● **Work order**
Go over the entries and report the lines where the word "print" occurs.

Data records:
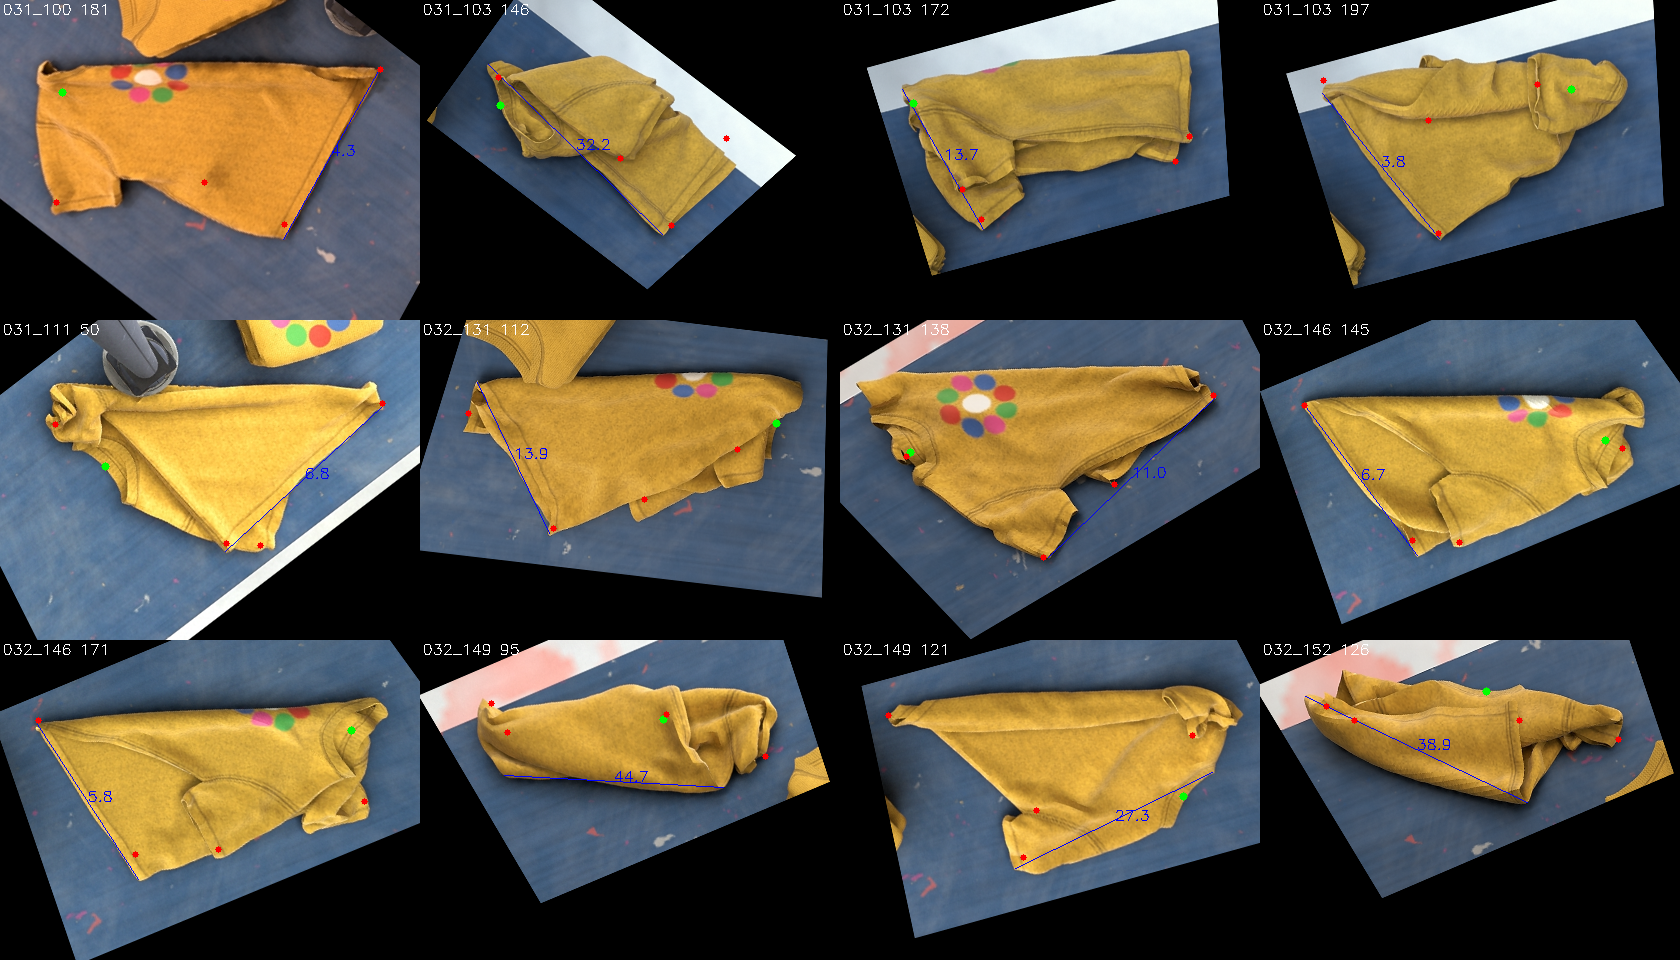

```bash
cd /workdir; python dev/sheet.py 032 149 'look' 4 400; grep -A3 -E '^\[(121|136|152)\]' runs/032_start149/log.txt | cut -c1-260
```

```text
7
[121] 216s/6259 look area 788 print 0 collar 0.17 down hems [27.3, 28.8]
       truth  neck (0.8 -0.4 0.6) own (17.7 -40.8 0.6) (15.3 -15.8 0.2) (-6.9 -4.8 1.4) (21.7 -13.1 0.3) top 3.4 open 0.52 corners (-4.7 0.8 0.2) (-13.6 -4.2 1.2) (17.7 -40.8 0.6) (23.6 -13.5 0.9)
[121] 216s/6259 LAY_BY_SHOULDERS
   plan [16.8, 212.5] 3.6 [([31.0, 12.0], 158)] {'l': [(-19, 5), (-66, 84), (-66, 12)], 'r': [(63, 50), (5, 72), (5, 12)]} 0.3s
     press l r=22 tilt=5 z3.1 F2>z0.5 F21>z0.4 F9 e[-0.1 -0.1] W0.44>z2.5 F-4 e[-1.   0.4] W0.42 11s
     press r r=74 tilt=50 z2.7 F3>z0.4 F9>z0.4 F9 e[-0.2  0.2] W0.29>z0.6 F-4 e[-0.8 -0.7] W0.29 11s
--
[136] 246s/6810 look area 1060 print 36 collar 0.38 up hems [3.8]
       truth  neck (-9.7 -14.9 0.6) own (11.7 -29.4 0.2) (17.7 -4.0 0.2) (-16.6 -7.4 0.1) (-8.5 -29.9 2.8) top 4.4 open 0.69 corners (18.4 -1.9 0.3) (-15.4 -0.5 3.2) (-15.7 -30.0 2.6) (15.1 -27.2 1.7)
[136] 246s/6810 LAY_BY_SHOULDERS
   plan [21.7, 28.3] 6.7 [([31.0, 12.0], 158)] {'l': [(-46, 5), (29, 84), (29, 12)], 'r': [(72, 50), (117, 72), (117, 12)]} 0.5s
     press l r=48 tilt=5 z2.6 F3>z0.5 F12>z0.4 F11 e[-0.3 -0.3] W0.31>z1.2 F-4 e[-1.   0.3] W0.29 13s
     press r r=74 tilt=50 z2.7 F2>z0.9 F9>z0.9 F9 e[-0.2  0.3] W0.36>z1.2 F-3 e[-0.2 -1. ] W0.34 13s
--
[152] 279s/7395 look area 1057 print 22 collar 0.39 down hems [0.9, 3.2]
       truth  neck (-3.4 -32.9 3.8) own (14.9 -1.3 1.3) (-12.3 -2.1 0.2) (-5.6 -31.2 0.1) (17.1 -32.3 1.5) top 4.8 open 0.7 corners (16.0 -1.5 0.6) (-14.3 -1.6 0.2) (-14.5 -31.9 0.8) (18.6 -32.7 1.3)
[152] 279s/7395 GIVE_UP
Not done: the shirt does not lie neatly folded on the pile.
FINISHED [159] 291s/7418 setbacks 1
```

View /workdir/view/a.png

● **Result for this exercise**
[121] 216s/6259 look area 788 print 0 collar 0.17 down hems [27.3, 28.8]
[136] 246s/6810 look area 1060 print 36 collar 0.38 up hems [3.8]
[152] 279s/7395 look area 1057 print 22 collar 0.39 down hems [0.9, 3.2]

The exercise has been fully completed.